In light of these developments and other minor changes across the model, Jones Trading reiterated its Buy rating but reduced the price target for Aptose Biosciences to $5. The firm believes that despite the lowered target, the company's stock remains a positive investment opportunity.
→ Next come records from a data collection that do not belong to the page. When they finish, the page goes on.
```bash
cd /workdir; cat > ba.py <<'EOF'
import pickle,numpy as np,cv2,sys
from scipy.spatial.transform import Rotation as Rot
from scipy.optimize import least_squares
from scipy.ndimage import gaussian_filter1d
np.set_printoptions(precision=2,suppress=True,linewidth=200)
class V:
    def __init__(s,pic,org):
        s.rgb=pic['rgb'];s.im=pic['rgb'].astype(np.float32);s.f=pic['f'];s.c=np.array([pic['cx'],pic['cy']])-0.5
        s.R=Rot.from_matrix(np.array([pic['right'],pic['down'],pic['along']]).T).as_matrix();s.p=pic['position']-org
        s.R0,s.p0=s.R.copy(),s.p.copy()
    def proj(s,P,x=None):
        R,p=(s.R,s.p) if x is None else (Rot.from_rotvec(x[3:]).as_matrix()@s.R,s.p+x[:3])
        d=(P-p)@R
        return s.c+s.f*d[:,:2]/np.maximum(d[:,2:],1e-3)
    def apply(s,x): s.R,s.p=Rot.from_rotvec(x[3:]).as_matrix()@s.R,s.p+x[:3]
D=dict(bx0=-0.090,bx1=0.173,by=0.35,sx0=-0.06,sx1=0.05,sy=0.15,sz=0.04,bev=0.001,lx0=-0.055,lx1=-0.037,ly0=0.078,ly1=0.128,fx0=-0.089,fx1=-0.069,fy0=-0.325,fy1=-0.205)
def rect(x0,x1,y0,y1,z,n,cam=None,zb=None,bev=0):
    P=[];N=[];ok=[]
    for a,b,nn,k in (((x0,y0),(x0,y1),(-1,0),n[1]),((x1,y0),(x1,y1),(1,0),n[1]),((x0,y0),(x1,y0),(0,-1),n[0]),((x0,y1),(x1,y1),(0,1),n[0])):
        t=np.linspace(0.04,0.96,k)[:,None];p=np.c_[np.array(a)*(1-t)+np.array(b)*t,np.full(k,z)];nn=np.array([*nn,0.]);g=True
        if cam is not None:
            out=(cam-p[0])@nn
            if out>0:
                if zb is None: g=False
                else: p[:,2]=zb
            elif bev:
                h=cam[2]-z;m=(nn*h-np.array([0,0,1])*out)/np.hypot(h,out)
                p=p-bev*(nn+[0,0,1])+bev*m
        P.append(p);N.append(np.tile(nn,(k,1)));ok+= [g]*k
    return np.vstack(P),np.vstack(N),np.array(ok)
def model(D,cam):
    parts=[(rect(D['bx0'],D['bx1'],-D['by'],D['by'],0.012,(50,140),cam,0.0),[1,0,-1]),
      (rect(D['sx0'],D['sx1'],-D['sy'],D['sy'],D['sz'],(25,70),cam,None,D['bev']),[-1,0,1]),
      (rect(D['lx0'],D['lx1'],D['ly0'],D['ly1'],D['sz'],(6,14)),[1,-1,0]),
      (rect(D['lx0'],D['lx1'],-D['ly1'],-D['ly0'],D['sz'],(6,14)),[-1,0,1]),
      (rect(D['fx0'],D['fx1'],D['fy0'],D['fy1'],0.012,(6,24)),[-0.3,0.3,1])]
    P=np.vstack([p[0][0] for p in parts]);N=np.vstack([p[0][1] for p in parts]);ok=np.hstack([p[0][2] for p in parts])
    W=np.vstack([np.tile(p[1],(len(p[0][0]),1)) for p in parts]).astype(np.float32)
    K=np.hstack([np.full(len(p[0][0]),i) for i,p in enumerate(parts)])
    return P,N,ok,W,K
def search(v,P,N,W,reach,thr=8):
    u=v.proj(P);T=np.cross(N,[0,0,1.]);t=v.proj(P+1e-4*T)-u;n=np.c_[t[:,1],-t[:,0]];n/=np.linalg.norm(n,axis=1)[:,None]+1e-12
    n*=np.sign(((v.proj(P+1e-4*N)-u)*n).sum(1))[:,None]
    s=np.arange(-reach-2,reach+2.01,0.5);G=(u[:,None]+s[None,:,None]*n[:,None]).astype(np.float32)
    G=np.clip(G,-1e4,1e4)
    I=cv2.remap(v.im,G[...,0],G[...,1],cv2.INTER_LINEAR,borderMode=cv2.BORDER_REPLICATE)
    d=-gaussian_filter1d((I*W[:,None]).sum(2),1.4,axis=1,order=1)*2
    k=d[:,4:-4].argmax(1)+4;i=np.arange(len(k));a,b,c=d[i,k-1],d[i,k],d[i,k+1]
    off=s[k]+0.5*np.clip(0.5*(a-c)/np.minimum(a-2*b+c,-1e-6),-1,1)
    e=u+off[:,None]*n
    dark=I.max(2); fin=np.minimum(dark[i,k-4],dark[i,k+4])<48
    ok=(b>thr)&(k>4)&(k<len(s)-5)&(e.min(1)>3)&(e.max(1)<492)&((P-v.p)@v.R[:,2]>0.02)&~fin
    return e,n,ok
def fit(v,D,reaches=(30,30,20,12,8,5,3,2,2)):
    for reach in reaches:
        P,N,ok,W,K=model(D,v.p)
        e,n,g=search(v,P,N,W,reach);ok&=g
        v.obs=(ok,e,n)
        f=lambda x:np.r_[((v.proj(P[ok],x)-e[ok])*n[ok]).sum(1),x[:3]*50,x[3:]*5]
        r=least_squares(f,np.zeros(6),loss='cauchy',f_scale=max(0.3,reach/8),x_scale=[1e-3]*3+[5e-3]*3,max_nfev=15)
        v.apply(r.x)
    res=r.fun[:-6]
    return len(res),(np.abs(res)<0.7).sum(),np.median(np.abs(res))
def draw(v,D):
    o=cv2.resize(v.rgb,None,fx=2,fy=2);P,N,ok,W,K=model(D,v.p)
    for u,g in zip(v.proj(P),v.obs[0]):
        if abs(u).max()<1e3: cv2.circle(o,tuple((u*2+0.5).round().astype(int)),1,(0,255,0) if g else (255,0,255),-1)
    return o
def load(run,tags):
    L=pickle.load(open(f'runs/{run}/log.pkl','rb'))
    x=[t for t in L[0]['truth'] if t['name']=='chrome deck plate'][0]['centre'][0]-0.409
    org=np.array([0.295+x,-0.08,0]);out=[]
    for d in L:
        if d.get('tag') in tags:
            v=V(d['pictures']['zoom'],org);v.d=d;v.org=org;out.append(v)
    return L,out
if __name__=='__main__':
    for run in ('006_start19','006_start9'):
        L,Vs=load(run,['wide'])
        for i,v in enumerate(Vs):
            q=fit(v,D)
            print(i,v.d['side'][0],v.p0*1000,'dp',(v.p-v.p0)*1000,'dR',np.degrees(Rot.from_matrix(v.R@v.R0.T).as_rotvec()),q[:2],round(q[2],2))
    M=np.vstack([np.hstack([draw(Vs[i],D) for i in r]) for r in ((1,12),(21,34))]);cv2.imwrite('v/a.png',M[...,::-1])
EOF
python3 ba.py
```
https://www.investing.com/news/company-news/aptose-biosciences-target-cut-maintains-buy-rating-on-new-drug-development-93CH-3355850
dcaf7
10月前
Some thoughts on Rice.
Rice has an interesting career. “He served as Head of the Laboratory of Antiviral Drug Mechanisms and Manager of the HIV Clinical Interface Laboratory for the National Cancer Institute (NCI), National Institutes of Health from 1992 to 1998. In this position, Dr. Rice directed the activities of several projects targeting new ways to treat HIV and other infectious diseases. From 1989 to 1992, he was professor of Pediatric Hematology and Oncology at Emory University School of Medicine, where he built a program to identify new molecular structures as antiviral targets”. So, he was in hematology/oncology, but it was not related to oncology. Then, from Aug 1998 to Aug 2003 he worked as a CEO of Achillion Pharmaceuticals, an anti-infective pharmaceutical company. Under his leadership no drug was approved. From 2003 to 2013 he served as a CEO of Cylene Pharmaceuticals. The company was working on oral CK2 protein kinase inhibitor, CX-4945, in patients with advanced solid tumors, or multiple myeloma. This drug is still in clinical trials, not even close to FDA approval. Their second drug was Quarfloxin, a selective binder for MYC GQ structure. Is it related to APTO-253? Anyway, later quarfloxin was discarded due to its poor bioavailability. Isn’t it a familiar theme? And from 2013 to the present, Rice has been a CEO of Lorus/Aptose Biosciences. The result of his work as a leader of Aptose is two failed drugs, APTO-253 and Luxeptinib. Point is that during his very long career in biotech industry as a CEO, Rice was not able to bring any drug to the market. I hope Tuspetinib is his last chance.